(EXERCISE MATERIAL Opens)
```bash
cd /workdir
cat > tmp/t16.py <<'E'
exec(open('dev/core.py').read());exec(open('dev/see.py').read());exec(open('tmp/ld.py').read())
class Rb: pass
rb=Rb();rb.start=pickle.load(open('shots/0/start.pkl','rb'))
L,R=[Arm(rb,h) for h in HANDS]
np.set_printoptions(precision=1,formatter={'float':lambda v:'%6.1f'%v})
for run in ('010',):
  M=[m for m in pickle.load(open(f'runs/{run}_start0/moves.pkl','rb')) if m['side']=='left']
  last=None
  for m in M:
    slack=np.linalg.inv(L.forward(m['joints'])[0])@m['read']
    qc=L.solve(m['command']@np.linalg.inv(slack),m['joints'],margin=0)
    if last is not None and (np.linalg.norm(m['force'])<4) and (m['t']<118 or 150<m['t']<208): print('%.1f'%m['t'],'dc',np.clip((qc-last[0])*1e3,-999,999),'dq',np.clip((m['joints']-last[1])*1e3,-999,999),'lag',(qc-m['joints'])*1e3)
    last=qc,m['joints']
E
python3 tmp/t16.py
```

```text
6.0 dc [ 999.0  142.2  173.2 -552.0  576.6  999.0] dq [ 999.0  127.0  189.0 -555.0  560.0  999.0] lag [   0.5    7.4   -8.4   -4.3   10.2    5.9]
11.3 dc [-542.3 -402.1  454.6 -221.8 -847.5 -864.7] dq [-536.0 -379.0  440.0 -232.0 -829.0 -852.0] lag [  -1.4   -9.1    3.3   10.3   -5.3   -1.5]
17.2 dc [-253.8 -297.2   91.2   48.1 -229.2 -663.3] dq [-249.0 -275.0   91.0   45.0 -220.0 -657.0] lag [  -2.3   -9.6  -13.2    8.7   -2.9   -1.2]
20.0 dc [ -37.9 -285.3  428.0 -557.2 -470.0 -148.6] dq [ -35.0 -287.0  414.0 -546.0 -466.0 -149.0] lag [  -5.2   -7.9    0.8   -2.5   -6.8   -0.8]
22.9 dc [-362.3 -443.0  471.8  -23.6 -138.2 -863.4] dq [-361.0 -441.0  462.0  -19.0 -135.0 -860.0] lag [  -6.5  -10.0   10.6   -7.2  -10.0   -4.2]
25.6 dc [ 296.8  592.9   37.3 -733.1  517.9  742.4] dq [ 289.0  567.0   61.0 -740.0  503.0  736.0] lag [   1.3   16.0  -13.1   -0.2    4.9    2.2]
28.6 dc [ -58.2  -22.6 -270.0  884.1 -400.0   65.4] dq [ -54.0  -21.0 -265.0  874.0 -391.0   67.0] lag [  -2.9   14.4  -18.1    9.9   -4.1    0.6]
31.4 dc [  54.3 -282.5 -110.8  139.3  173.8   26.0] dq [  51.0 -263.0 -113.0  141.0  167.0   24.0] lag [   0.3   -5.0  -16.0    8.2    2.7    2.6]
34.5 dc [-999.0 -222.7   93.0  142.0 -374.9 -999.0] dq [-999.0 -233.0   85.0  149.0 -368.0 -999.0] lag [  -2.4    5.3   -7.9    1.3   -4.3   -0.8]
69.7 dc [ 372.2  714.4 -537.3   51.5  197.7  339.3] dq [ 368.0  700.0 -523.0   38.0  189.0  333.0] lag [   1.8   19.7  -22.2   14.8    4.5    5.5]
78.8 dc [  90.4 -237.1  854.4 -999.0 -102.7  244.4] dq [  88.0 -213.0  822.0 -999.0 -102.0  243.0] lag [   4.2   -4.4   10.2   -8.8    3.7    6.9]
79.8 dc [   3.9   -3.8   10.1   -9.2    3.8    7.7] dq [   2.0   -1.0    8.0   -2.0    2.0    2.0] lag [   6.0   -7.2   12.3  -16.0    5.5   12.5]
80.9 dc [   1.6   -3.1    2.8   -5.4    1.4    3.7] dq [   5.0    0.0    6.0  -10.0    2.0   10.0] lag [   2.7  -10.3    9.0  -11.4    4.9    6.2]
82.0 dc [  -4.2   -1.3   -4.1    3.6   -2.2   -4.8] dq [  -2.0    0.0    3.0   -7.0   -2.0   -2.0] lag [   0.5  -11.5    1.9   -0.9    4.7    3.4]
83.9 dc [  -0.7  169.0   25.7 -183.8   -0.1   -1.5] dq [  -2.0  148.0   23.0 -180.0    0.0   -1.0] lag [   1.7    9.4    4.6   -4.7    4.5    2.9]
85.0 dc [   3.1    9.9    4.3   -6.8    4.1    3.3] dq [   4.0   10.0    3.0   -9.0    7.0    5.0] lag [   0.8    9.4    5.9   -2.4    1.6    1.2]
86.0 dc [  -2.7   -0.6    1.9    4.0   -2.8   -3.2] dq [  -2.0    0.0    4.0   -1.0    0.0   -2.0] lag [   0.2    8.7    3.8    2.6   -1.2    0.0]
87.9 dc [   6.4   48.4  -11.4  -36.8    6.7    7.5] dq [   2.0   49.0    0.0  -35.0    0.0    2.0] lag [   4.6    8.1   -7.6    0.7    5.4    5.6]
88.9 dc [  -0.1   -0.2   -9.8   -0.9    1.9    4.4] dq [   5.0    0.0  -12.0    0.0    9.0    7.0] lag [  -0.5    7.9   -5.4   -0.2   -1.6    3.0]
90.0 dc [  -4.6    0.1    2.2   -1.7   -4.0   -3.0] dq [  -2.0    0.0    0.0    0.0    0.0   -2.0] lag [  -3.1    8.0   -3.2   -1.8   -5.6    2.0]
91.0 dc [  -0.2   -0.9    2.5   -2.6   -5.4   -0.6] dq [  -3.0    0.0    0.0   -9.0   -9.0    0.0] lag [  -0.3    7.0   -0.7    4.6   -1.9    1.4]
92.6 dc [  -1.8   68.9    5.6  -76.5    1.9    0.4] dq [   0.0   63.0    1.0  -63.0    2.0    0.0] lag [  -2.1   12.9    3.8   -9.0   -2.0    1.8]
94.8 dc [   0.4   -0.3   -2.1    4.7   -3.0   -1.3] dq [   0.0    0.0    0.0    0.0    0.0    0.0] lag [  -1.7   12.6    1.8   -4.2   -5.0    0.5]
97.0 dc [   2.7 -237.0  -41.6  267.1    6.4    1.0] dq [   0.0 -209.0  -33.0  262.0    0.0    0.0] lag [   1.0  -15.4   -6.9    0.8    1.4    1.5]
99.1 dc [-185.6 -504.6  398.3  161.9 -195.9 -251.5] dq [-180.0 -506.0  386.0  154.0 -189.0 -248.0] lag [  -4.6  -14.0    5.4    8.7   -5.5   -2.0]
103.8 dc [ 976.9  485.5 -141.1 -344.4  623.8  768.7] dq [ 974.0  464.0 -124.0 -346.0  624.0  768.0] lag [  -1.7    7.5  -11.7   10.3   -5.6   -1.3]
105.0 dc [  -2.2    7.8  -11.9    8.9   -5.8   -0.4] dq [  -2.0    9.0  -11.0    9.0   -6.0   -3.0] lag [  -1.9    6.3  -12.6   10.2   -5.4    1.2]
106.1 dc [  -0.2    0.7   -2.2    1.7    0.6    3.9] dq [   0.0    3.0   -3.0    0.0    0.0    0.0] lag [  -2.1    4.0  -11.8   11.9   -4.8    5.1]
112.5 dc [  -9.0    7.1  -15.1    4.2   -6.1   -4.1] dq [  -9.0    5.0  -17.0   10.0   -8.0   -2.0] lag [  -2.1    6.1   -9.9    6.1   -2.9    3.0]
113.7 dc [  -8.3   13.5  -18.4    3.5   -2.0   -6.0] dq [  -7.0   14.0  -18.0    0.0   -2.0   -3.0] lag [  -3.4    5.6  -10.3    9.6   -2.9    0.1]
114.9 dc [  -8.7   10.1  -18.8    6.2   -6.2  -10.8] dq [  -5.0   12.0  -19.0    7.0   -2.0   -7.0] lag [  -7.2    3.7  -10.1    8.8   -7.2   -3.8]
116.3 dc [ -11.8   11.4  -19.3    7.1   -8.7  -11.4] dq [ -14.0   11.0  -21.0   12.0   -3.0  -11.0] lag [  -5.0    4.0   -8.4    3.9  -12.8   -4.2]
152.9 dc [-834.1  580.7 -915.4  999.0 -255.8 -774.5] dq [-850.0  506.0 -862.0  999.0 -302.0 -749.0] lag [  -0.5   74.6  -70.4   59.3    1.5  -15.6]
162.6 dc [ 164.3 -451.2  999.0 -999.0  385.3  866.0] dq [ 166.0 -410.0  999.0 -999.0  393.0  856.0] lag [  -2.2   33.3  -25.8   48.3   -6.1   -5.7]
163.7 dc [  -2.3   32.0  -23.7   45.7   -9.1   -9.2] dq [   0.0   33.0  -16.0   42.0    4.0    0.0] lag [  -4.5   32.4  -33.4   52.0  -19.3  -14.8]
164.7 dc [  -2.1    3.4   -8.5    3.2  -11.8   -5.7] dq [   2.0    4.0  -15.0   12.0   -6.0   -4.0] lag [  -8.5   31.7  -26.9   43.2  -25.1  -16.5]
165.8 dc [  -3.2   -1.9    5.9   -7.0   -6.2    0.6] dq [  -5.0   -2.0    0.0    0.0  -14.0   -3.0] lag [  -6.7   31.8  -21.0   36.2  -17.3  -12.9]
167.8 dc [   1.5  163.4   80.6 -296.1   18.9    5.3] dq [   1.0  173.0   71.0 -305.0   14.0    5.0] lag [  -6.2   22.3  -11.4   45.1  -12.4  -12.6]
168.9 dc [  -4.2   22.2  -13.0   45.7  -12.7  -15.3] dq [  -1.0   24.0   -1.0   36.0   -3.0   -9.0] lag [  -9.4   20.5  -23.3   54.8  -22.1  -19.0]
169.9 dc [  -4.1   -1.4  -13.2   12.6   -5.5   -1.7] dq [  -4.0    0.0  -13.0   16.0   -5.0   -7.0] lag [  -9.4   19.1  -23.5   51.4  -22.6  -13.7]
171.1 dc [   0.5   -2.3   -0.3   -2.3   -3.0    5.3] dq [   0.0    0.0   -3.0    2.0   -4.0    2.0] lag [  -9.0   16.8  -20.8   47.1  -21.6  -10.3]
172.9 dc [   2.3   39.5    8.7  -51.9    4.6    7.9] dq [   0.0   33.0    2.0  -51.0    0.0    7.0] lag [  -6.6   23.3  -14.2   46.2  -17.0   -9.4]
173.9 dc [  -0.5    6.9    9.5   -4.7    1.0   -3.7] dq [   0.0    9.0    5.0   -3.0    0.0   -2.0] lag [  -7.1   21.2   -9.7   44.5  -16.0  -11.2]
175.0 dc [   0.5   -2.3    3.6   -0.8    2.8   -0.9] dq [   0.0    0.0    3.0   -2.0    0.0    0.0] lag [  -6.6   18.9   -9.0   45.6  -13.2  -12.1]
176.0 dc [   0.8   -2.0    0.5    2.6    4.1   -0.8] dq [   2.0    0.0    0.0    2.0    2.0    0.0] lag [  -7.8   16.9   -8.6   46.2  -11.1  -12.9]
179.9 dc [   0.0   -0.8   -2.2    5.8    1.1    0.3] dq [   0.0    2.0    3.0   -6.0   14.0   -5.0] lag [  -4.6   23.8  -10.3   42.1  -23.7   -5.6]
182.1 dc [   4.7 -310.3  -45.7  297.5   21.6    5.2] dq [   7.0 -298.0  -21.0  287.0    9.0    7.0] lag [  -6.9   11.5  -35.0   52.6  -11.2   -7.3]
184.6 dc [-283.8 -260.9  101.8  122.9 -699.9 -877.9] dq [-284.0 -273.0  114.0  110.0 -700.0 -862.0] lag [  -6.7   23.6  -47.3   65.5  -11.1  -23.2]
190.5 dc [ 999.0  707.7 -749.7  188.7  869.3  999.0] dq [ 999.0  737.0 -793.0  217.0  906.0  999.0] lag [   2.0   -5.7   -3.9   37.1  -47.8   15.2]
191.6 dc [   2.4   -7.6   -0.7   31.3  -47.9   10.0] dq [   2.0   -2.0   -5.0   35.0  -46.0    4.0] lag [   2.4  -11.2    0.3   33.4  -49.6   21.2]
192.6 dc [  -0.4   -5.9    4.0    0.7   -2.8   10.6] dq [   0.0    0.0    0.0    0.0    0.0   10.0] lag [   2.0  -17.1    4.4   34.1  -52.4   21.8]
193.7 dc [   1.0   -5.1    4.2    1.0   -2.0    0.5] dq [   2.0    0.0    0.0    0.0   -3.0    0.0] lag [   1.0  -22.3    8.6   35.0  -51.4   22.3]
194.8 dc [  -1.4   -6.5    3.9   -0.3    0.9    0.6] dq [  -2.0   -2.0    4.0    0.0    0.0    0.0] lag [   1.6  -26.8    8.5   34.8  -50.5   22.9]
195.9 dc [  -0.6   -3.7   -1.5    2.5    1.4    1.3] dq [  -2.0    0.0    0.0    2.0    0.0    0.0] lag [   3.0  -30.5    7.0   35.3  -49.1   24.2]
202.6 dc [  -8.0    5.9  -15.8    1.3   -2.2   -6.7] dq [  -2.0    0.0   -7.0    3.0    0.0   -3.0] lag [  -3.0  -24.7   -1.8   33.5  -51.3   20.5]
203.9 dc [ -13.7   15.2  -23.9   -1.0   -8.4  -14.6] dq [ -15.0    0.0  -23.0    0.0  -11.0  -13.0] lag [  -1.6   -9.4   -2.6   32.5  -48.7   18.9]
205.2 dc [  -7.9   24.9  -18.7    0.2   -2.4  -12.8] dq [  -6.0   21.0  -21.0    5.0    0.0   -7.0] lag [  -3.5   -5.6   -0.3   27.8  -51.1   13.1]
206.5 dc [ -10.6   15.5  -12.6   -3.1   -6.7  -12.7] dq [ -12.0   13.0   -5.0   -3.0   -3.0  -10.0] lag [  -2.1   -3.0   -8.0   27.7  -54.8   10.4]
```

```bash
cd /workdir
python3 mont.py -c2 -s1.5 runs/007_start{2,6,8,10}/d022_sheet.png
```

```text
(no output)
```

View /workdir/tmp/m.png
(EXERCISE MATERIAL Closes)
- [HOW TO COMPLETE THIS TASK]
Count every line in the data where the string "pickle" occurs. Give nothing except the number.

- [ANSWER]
2